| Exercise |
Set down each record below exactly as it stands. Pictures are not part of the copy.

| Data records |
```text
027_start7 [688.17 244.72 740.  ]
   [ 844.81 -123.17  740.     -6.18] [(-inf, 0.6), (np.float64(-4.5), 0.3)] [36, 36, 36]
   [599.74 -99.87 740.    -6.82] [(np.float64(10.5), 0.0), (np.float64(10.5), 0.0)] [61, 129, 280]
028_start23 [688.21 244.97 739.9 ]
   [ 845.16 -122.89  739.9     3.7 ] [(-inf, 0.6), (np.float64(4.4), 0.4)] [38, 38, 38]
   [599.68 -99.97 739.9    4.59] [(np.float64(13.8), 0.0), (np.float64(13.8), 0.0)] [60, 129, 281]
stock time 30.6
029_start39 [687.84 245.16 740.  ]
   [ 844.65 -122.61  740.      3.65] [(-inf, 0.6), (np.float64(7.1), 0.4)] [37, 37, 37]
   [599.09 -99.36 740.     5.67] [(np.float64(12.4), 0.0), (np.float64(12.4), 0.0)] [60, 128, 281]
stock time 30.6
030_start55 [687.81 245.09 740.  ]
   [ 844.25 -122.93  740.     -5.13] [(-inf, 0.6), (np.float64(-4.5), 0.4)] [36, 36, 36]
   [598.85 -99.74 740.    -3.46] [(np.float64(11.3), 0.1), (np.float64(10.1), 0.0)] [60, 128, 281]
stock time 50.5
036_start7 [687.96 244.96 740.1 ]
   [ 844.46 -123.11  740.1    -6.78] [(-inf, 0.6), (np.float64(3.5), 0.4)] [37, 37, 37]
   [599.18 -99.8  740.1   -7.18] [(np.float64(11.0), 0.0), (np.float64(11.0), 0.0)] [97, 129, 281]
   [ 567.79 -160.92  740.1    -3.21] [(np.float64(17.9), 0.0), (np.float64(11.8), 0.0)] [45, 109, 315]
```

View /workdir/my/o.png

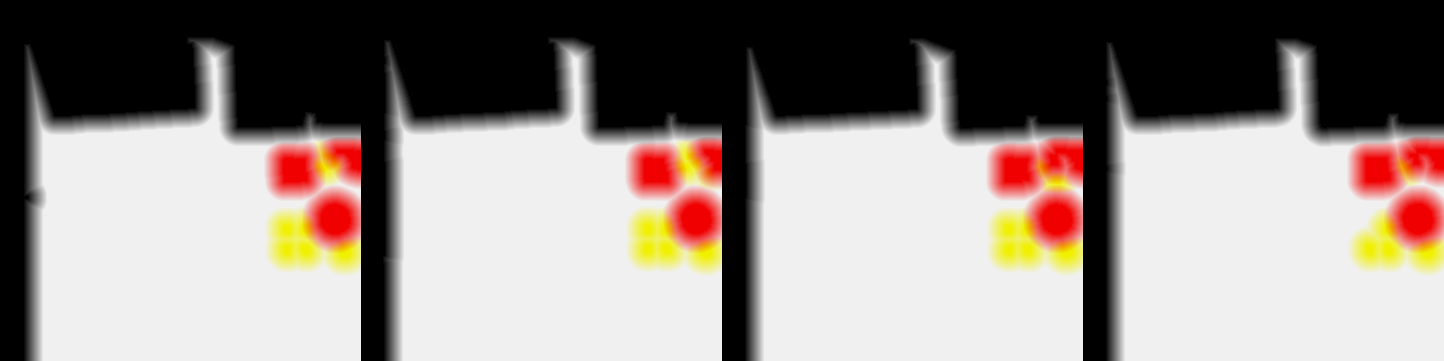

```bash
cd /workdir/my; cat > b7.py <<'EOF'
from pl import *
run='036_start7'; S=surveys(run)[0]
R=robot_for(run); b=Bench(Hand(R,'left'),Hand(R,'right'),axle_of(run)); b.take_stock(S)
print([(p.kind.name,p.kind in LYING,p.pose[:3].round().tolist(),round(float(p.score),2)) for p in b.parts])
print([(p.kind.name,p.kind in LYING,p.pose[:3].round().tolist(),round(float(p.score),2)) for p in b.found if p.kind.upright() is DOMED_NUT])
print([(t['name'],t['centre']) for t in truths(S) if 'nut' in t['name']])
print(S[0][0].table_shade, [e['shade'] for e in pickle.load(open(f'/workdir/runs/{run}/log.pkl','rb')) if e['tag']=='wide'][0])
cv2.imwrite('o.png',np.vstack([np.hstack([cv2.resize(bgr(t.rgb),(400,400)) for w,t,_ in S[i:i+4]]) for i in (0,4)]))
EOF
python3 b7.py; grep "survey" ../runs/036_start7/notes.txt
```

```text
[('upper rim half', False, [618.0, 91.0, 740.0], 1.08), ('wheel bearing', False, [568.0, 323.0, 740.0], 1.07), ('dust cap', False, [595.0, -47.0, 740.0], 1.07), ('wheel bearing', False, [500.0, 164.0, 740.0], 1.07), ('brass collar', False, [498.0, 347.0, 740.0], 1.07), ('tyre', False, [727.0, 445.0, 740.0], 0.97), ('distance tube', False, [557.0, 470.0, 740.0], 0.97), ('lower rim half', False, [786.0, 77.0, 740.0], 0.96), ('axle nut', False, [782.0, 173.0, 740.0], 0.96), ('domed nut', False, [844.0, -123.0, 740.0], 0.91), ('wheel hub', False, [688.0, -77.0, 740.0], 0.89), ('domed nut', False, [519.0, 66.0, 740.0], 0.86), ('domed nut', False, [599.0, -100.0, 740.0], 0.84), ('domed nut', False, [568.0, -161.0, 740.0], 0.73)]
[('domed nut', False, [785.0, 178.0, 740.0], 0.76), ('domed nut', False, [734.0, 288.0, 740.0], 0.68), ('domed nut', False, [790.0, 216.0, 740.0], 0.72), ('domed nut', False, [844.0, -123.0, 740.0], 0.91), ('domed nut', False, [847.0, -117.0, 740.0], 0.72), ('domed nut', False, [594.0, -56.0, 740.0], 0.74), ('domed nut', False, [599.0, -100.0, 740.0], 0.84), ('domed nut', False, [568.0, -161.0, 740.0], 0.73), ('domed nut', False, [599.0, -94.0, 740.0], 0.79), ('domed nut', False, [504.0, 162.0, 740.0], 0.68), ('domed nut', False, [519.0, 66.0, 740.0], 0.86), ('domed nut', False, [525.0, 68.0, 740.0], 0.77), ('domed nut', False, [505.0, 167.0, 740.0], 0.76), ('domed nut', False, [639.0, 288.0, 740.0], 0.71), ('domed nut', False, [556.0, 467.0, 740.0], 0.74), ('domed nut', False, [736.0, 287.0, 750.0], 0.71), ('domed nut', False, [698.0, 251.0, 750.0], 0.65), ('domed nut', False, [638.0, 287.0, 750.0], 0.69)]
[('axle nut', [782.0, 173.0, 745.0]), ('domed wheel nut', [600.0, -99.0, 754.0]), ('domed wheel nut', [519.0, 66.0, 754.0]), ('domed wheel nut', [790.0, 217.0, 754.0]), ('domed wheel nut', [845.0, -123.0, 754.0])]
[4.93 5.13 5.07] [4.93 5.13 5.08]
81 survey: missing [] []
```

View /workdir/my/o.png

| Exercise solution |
```text
027_start7 [688.17 244.72 740.  ]
   [ 844.81 -123.17  740.     -6.18] [(-inf, 0.6), (np.float64(-4.5), 0.3)] [36, 36, 36]
   [599.74 -99.87 740.    -6.82] [(np.float64(10.5), 0.0), (np.float64(10.5), 0.0)] [61, 129, 280]
028_start23 [688.21 244.97 739.9 ]
   [ 845.16 -122.89  739.9     3.7 ] [(-inf, 0.6), (np.float64(4.4), 0.4)] [38, 38, 38]
   [599.68 -99.97 739.9    4.59] [(np.float64(13.8), 0.0), (np.float64(13.8), 0.0)] [60, 129, 281]
stock time 30.6
029_start39 [687.84 245.16 740.  ]
   [ 844.65 -122.61  740.      3.65] [(-inf, 0.6), (np.float64(7.1), 0.4)] [37, 37, 37]
   [599.09 -99.36 740.     5.67] [(np.float64(12.4), 0.0), (np.float64(12.4), 0.0)] [60, 128, 281]
stock time 30.6
030_start55 [687.81 245.09 740.  ]
   [ 844.25 -122.93  740.     -5.13] [(-inf, 0.6), (np.float64(-4.5), 0.4)] [36, 36, 36]
   [598.85 -99.74 740.    -3.46] [(np.float64(11.3), 0.1), (np.float64(10.1), 0.0)] [60, 128, 281]
stock time 50.5
036_start7 [687.96 244.96 740.1 ]
   [ 844.46 -123.11  740.1    -6.78] [(-inf, 0.6), (np.float64(3.5), 0.4)] [37, 37, 37]
   [599.18 -99.8  740.1   -7.18] [(np.float64(11.0), 0.0), (np.float64(11.0), 0.0)] [97, 129, 281]
   [ 567.79 -160.92  740.1    -3.21] [(np.float64(17.9), 0.0), (np.float64(11.8), 0.0)] [45, 109, 315]
```

View /workdir/my/o.png


```bash
cd /workdir/my; cat > b7.py <<'EOF'
from pl import *
run='036_start7'; S=surveys(run)[0]
R=robot_for(run); b=Bench(Hand(R,'left'),Hand(R,'right'),axle_of(run)); b.take_stock(S)
print([(p.kind.name,p.kind in LYING,p.pose[:3].round().tolist(),round(float(p.score),2)) for p in b.parts])
print([(p.kind.name,p.kind in LYING,p.pose[:3].round().tolist(),round(float(p.score),2)) for p in b.found if p.kind.upright() is DOMED_NUT])
print([(t['name'],t['centre']) for t in truths(S) if 'nut' in t['name']])
print(S[0][0].table_shade, [e['shade'] for e in pickle.load(open(f'/workdir/runs/{run}/log.pkl','rb')) if e['tag']=='wide'][0])
cv2.imwrite('o.png',np.vstack([np.hstack([cv2.resize(bgr(t.rgb),(400,400)) for w,t,_ in S[i:i+4]]) for i in (0,4)]))
EOF
python3 b7.py; grep "survey" ../runs/036_start7/notes.txt
```

```text
[('upper rim half', False, [618.0, 91.0, 740.0], 1.08), ('wheel bearing', False, [568.0, 323.0, 740.0], 1.07), ('dust cap', False, [595.0, -47.0, 740.0], 1.07), ('wheel bearing', False, [500.0, 164.0, 740.0], 1.07), ('brass collar', False, [498.0, 347.0, 740.0], 1.07), ('tyre', False, [727.0, 445.0, 740.0], 0.97), ('distance tube', False, [557.0, 470.0, 740.0], 0.97), ('lower rim half', False, [786.0, 77.0, 740.0], 0.96), ('axle nut', False, [782.0, 173.0, 740.0], 0.96), ('domed nut', False, [844.0, -123.0, 740.0], 0.91), ('wheel hub', False, [688.0, -77.0, 740.0], 0.89), ('domed nut', False, [519.0, 66.0, 740.0], 0.86), ('domed nut', False, [599.0, -100.0, 740.0], 0.84), ('domed nut', False, [568.0, -161.0, 740.0], 0.73)]
[('domed nut', False, [785.0, 178.0, 740.0], 0.76), ('domed nut', False, [734.0, 288.0, 740.0], 0.68), ('domed nut', False, [790.0, 216.0, 740.0], 0.72), ('domed nut', False, [844.0, -123.0, 740.0], 0.91), ('domed nut', False, [847.0, -117.0, 740.0], 0.72), ('domed nut', False, [594.0, -56.0, 740.0], 0.74), ('domed nut', False, [599.0, -100.0, 740.0], 0.84), ('domed nut', False, [568.0, -161.0, 740.0], 0.73), ('domed nut', False, [599.0, -94.0, 740.0], 0.79), ('domed nut', False, [504.0, 162.0, 740.0], 0.68), ('domed nut', False, [519.0, 66.0, 740.0], 0.86), ('domed nut', False, [525.0, 68.0, 740.0], 0.77), ('domed nut', False, [505.0, 167.0, 740.0], 0.76), ('domed nut', False, [639.0, 288.0, 740.0], 0.71), ('domed nut', False, [556.0, 467.0, 740.0], 0.74), ('domed nut', False, [736.0, 287.0, 750.0], 0.71), ('domed nut', False, [698.0, 251.0, 750.0], 0.65), ('domed nut', False, [638.0, 287.0, 750.0], 0.69)]
[('axle nut', [782.0, 173.0, 745.0]), ('domed wheel nut', [600.0, -99.0, 754.0]), ('domed wheel nut', [519.0, 66.0, 754.0]), ('domed wheel nut', [790.0, 217.0, 754.0]), ('domed wheel nut', [845.0, -123.0, 754.0])]
[4.93 5.13 5.07] [4.93 5.13 5.08]
81 survey: missing [] []
```

View /workdir/my/o.png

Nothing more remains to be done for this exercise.